О. Иоанн сообщает, что помимо представления о существовании многих «обычных» богов, в тибетском буддизме есть «учение об «Ади-будде», которое на первый взгляд является весьма похожим на христианское учение о Боге» (С. 11). По мнению автора, это сходство не стоит преувеличивать, поскольку, во-первых, «учение об «Ади-Будде», как существе личном и обладающем всемогуществом, всеведением, благостью и т. д. признается далеко не всеми ламаистами», а во-вторых, оно имеет позднее происхождение. Возведя его появление к учителю Тзонкабе, о. Иоанн Попов замечает, что к тому времени «христианство просуществовало уже XIII веков и христианские понятия и представления, без всякого сомнения, были известны ламаистам» (С. 12). Добавив сюда ссылку на ламаистское предание о том, что у Тзонкабе был в числе учителей «западный лама с длинным носом», автор предполагает видеть в нем католического миссионера и объясняет «сходство учения ламаистов об Ади-будде с христианским учением о Боге простым заимствованием ими этого учения из христианства» (С. 12).

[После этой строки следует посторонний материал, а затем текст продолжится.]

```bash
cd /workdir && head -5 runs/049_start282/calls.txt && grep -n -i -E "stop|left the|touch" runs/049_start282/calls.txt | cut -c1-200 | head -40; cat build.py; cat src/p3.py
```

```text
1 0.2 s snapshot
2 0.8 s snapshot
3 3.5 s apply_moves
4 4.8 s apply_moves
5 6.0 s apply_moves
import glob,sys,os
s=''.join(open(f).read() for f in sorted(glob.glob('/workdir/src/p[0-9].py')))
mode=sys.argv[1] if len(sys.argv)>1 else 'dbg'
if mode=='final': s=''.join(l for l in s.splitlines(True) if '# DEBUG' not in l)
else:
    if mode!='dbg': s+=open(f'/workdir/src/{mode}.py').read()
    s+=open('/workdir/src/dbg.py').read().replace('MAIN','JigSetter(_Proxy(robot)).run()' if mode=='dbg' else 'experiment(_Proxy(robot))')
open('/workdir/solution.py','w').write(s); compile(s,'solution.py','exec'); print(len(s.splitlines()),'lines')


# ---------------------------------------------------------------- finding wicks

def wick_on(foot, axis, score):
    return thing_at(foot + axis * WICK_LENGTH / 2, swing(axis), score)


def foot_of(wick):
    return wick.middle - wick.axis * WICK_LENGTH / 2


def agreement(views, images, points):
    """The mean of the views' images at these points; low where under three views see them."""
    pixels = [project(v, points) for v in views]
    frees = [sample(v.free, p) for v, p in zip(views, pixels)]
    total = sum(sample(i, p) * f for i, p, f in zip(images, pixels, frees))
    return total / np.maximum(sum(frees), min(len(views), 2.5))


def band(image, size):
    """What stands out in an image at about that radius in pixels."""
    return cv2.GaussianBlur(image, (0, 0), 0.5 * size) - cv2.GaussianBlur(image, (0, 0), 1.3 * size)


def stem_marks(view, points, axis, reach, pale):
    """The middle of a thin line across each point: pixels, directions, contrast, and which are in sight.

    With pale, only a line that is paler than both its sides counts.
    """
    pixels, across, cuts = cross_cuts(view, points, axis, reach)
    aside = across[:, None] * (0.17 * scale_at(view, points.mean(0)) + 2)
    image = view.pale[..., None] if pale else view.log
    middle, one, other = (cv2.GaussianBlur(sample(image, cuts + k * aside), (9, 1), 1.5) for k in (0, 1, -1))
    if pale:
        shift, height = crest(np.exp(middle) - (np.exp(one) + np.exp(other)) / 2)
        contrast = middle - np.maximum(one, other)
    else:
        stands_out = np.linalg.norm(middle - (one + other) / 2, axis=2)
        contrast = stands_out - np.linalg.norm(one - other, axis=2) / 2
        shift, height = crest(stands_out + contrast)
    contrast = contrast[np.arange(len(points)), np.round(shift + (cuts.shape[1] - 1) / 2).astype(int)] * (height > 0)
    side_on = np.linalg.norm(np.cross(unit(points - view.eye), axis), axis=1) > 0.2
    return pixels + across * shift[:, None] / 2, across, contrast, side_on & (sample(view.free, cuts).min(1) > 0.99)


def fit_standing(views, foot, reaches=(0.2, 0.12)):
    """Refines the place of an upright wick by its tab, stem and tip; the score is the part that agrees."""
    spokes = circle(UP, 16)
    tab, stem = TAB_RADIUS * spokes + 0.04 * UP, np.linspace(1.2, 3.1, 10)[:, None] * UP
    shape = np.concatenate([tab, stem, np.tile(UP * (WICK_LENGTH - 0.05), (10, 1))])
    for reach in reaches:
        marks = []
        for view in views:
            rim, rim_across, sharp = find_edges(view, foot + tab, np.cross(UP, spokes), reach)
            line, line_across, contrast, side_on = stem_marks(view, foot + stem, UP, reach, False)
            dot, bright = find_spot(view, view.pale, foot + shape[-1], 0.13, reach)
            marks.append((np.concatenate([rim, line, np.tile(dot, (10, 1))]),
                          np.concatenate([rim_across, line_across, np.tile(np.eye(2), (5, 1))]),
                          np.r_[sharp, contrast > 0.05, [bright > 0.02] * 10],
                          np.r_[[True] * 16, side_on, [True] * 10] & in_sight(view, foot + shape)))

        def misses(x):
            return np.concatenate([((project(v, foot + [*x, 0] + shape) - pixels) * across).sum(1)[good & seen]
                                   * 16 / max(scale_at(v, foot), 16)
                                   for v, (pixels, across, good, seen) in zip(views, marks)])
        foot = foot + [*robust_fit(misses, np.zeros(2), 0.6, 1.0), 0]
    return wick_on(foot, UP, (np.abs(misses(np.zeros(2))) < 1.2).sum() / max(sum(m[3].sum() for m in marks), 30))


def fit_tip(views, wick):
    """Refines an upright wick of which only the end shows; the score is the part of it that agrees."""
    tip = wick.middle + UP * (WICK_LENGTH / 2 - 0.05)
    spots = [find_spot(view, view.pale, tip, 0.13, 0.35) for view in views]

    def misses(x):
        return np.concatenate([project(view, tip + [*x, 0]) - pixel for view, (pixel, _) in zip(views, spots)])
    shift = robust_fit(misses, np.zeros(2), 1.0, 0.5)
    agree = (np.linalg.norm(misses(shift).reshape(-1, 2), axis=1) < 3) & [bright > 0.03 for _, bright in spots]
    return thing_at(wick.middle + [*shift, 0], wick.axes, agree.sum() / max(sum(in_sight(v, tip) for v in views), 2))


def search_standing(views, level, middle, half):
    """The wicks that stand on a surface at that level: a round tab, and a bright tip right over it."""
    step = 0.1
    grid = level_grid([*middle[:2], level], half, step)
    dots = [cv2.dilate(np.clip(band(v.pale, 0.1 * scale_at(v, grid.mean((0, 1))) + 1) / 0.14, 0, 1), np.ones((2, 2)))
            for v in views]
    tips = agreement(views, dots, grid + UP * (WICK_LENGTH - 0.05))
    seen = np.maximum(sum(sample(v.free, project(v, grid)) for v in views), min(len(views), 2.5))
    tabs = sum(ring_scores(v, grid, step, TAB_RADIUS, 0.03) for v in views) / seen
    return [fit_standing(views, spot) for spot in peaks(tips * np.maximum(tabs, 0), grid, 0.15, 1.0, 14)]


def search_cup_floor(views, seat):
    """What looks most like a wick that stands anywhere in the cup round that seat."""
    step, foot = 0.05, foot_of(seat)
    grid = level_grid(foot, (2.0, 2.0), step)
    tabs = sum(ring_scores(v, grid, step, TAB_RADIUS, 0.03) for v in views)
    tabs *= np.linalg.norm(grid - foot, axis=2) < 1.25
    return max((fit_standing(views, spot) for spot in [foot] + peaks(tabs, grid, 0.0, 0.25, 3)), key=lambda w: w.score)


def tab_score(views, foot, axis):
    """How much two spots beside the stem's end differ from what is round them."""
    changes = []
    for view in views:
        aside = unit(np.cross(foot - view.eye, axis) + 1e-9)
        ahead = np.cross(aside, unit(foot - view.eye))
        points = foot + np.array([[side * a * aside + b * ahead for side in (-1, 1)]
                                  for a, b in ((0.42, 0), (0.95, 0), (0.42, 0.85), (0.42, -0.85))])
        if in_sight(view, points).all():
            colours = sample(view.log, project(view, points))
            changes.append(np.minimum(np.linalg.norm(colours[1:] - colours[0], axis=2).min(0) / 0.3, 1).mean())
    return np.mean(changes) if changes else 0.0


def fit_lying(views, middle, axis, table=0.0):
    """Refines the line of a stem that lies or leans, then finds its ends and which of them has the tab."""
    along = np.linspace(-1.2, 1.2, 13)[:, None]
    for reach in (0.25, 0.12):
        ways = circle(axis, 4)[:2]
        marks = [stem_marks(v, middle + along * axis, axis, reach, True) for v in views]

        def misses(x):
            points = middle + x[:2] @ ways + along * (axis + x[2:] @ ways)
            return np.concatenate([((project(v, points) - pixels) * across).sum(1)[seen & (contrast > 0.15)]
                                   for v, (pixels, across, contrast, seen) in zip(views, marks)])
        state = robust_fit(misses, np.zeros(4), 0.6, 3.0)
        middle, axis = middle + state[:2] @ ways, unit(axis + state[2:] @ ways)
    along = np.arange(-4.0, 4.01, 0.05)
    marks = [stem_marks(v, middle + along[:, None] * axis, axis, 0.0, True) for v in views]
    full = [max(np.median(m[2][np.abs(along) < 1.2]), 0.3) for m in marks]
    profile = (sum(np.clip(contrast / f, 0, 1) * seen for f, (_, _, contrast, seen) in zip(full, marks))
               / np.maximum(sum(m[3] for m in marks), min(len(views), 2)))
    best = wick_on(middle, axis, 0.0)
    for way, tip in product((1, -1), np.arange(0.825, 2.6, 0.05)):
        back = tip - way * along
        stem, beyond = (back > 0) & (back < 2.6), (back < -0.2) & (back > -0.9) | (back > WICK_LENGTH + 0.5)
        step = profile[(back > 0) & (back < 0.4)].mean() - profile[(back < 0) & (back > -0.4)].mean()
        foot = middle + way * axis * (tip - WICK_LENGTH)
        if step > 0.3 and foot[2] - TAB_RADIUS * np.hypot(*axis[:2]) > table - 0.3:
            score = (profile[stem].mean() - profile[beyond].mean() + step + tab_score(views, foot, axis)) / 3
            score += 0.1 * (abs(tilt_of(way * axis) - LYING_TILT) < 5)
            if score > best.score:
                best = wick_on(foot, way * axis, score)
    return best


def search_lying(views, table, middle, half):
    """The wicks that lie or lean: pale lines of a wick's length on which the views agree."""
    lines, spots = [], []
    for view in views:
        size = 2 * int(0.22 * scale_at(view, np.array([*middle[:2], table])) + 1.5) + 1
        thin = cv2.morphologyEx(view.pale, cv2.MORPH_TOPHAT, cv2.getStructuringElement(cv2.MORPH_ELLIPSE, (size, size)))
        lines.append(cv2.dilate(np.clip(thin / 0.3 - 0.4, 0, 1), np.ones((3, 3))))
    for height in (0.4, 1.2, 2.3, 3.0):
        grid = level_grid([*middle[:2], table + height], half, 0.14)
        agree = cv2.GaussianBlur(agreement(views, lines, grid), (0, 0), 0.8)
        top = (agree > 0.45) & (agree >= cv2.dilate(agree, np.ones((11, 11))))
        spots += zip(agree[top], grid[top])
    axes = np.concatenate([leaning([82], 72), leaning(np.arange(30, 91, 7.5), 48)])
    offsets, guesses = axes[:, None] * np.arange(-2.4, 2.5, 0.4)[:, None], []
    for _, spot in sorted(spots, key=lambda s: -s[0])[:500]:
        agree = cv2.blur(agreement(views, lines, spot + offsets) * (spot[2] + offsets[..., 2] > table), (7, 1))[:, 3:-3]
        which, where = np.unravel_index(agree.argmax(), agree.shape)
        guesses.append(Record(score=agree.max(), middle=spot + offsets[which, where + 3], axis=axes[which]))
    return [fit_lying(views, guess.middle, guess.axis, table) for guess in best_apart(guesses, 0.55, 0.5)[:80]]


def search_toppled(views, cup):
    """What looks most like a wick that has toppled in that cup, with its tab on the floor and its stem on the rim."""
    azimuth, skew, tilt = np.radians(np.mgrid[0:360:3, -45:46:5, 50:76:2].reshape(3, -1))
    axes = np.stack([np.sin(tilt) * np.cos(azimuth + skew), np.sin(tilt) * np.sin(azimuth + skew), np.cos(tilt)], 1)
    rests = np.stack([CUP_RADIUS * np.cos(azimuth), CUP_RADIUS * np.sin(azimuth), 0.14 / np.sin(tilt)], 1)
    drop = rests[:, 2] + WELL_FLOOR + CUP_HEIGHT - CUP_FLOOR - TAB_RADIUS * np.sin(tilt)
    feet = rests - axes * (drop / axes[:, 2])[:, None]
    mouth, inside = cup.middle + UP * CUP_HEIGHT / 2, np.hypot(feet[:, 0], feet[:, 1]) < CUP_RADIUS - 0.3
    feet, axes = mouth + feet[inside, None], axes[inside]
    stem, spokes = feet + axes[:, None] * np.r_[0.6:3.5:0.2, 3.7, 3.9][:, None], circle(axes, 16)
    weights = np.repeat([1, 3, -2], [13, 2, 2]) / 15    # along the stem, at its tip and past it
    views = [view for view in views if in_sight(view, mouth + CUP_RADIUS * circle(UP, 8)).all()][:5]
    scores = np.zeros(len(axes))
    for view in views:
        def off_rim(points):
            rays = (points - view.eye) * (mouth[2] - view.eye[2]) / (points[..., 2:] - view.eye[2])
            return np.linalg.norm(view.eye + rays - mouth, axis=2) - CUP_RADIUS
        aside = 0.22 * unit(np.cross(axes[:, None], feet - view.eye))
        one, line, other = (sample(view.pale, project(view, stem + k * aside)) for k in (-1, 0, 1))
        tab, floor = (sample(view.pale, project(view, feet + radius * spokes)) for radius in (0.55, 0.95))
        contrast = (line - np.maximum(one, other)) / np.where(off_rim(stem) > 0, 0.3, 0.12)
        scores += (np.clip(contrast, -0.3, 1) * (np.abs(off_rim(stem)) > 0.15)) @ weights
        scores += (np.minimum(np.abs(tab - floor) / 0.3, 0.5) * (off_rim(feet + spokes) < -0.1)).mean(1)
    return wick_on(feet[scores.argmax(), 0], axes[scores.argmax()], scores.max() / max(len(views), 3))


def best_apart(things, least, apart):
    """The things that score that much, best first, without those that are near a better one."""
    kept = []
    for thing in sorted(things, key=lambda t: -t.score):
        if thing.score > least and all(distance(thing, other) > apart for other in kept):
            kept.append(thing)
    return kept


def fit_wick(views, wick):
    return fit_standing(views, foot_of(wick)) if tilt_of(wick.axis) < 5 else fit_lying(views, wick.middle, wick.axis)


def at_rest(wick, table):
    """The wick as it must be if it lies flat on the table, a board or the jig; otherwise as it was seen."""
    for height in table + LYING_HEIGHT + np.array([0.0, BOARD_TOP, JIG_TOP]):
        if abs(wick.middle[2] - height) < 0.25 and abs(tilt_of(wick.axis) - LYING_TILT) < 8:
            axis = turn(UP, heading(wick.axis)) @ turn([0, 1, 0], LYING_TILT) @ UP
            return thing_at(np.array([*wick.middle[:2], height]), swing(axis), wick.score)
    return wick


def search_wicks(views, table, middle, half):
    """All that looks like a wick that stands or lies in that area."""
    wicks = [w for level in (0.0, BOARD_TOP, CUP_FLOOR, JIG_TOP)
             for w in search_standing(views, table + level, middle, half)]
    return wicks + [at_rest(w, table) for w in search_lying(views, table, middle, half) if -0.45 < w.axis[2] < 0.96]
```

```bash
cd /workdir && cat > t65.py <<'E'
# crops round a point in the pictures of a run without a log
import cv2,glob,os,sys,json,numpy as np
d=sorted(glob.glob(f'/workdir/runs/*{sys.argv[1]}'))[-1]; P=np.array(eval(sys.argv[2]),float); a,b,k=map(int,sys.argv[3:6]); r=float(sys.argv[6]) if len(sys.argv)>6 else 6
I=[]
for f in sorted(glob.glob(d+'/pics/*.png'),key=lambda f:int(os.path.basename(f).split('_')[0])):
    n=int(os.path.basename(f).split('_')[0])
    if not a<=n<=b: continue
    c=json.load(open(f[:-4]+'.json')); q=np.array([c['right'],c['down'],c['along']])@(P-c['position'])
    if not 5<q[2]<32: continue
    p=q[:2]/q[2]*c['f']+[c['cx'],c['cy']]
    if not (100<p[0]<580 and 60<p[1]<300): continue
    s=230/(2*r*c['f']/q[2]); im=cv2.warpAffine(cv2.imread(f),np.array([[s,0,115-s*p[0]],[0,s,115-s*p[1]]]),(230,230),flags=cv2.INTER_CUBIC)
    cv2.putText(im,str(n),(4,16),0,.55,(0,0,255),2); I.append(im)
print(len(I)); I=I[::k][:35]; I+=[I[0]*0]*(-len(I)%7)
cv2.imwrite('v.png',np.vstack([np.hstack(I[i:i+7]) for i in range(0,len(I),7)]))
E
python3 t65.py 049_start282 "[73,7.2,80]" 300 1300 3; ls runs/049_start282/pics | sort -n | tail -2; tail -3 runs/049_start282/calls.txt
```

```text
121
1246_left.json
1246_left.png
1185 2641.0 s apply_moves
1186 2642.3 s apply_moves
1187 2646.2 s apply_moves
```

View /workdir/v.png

Можно заметить здесь, что и современные исследователи связывают появление в средневековом тибетском буддизме концепции Ади-будды «как вездесущего и личного отца всех будд» с христианским, – а именно, несторианским влиянием в регионе. Известно, что еще в 796 г. несторианский патриарх Тимофей I рукоположил епископа для Тибета; древнее присутствие христиан в этом регионе подтверждается археологическими открытиями, в частности, крестами, датированными X веком46.
Не ограничившись указанием такого влияния, о. Иоанн добавляет, что Ади-будда не является в христианском смысле Богом Творцом и Промыслителем, поскольку «вся его деятельность ограничивается… [тем, что он] почувствовал желание выйти из единства во множество и силою созерцания произвел пять «дхьянибудд»», которые уже создали мир (С. 12). Чуть ниже он пишет: «хотя ламаисты и признают Ади-будду творцом мира и именуют его всесильным, в тоже время отказывают ему в промыслительных действиях, и судьбу всего мира отдают во власть неумолимого закона причин и следствий» (С. 21).
При этом собственно для буддизма учение об Ади-Будде является «совершенно излишним, балластом» и в самом факте его появления автор усматривает «доказательство истинности и превосходства христианского учения пред всеми измышлениями человеческого суемудрия и подтверждением того, что религиозные потребности нашего сердца сильнее всяких философских спекуляций» (С. 13). Кроме того, будучи опосредовано учением о нирване как «области, в которой нет никаких признаков личного бытия», представление об Ади-Будде оказывается таковым, что он «все-таки остается призрачным, бездеятельным, мертвым, а не живым, личным христианским Богом, премудрым и всемогущим Творцом» (С. 14).
Переходя к учению о мире, о. Иоанн говорит, что оно «всецело зависит от решения вопроса о Боге» и описывает христианское учение о мире как о творении Бога, Который захотел, «чтобы и другие существа сделались причастниками Его благости» (С. 15). Из-за грехопадения разумных существ мир «изменился, и из доброго превратился в недобрый, полный всякого рода бед и скорбей» (С. 16), но в будущем мир будет очищен и преображен Богом.
А ламаизм, в силу отсутствия учения о Боге Творце, «не знает собственно никакой космогонии, а имеет только космографии. Даже сам вопрос о происхождении мира считается в ламаизме плодом праздной мысли и ненормального нравственного настроения, побуждающего тревожить мысль вещами бесполезными, не имеющими никакого влияния на избавление от страдания» (С. 17).
По мнению о. Иоанна, поскольку идеальное бытие – нирвана, – мыслится буддистами как «безграничная пустота», то найти ответ на вопрос о том, каким образом из пустоты без участия Бога произошел мир, человеческий ум не может. «Чувствуя, однако, происходящий отсюда пробел, ламаизм думает заполнить его численностью миров, и священные книги ламаистов наполнены подробнейшими до скрупулезности, но в тоже время и монотонными, скучными и по местам прямо фантастическими описаниями этих миров» (С. 18).